El ministro de Relaciones Exteriores, Comercio Internacional y Culto, Pablo Quirno, protagonizó una escena que dejó al desnudo la doble moral del Gobierno nacional. Tras sufrir una fractura en la mano mientras jugaba al fútbol, el funcionario ironizó en televisión sobre la posibilidad de que le redujeran el salario en el marco de la nueva reforma laboral.
“Gracias a Dios fue antes de la promulgación de la ley”, respondió entre risas al ser consultado sobre si le correspondería una quita del 50% del sueldo, en alusión a uno de los artículos de la Ley de Modernización Laboral que habilita recortes salariales cuando la lesión proviene de una actividad voluntaria considerada riesgosa.
El comentario, lejos de ser una simple broma, expuso el contraste entre el discurso oficial y el impacto real de la norma. La reforma impulsada por el presidente Javier Milei modifica el esquema que garantizaba el pago íntegro del salario ante accidentes o enfermedades con certificación médica.

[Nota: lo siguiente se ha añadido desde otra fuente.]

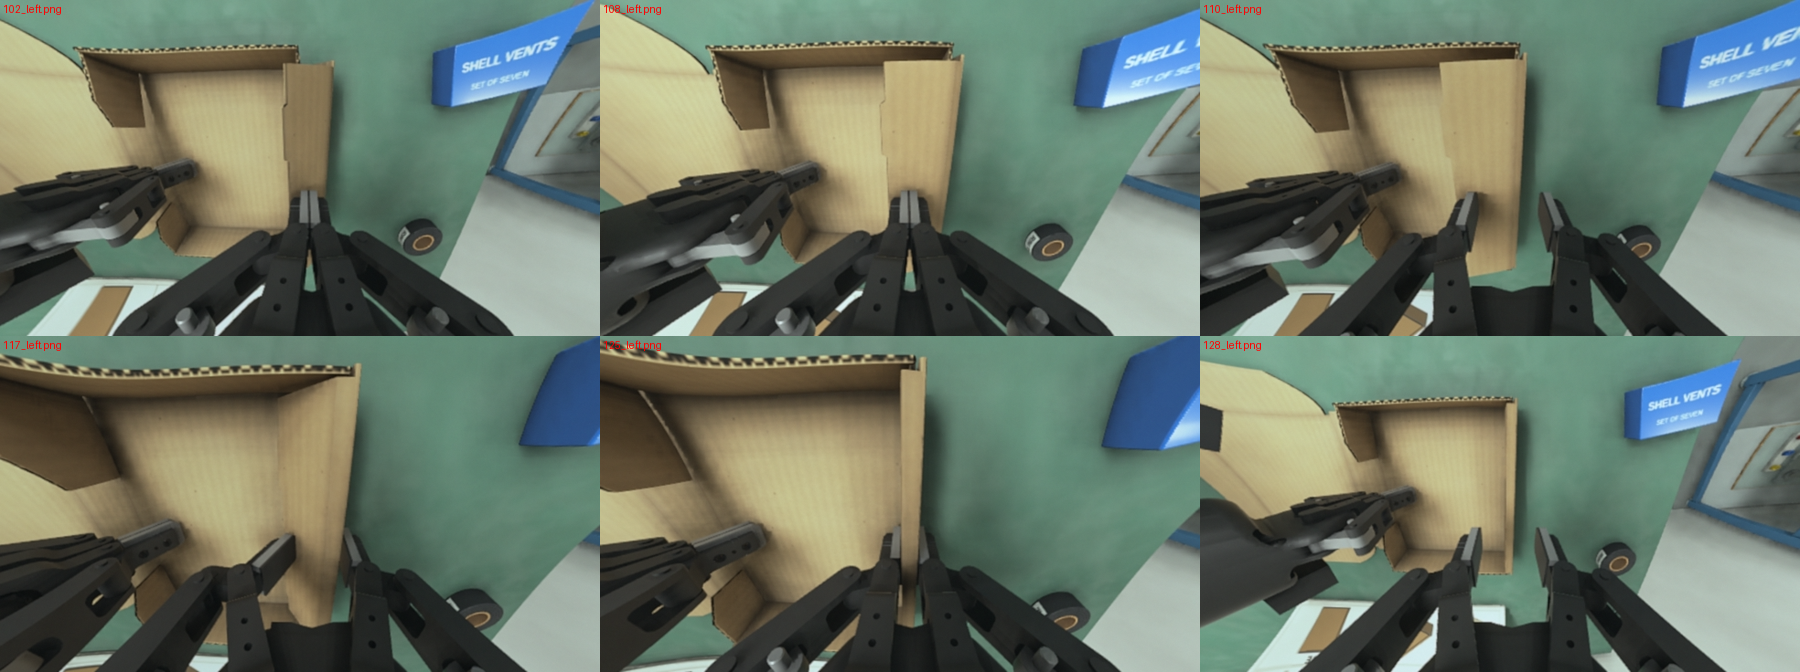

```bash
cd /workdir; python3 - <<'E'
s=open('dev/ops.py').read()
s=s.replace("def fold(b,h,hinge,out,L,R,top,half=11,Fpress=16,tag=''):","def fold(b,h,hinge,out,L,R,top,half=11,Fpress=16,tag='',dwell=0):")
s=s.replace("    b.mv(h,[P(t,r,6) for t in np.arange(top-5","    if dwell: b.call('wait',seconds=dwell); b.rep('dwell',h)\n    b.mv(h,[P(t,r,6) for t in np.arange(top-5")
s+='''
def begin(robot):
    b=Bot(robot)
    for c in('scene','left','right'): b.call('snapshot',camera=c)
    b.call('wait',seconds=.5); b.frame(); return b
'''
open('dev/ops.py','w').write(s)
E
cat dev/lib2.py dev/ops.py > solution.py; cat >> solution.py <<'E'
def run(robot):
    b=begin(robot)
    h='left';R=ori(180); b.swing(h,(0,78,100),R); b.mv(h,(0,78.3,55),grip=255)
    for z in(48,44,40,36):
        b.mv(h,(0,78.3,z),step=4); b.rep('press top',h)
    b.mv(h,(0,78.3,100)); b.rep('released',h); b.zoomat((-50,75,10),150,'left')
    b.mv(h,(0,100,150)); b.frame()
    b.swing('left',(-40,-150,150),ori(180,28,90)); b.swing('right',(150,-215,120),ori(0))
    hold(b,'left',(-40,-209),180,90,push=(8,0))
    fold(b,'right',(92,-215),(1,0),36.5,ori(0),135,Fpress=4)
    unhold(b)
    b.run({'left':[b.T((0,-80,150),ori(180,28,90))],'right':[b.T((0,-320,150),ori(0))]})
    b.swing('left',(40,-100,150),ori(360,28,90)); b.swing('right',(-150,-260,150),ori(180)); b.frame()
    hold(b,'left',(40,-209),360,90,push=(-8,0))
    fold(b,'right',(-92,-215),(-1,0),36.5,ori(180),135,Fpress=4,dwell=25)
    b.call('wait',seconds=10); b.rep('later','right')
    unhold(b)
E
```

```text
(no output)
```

Con el nuevo marco, el trabajador podría cobrar apenas el 50% de su sueldo en determinadas circunstancias, e incluso menos en otros supuestos.
Mientras miles de empleados del sector privado miran con preocupación la pérdida de derechos y la reducción de ingresos en un contexto de inflación y recesión, un alto funcionario del Gobierno eligió el sarcasmo para referirse a la medida.
El episodio fue interpretado por distintos sectores como una muestra de insensibilidad y desconexión con la realidad social. En momentos en que crece el malestar por despidos, cierres de empresas y caída del poder adquisitivo, el chiste del canciller no pasó inadvertido y volvió a encender el debate sobre el alcance y la equidad de la reforma laboral.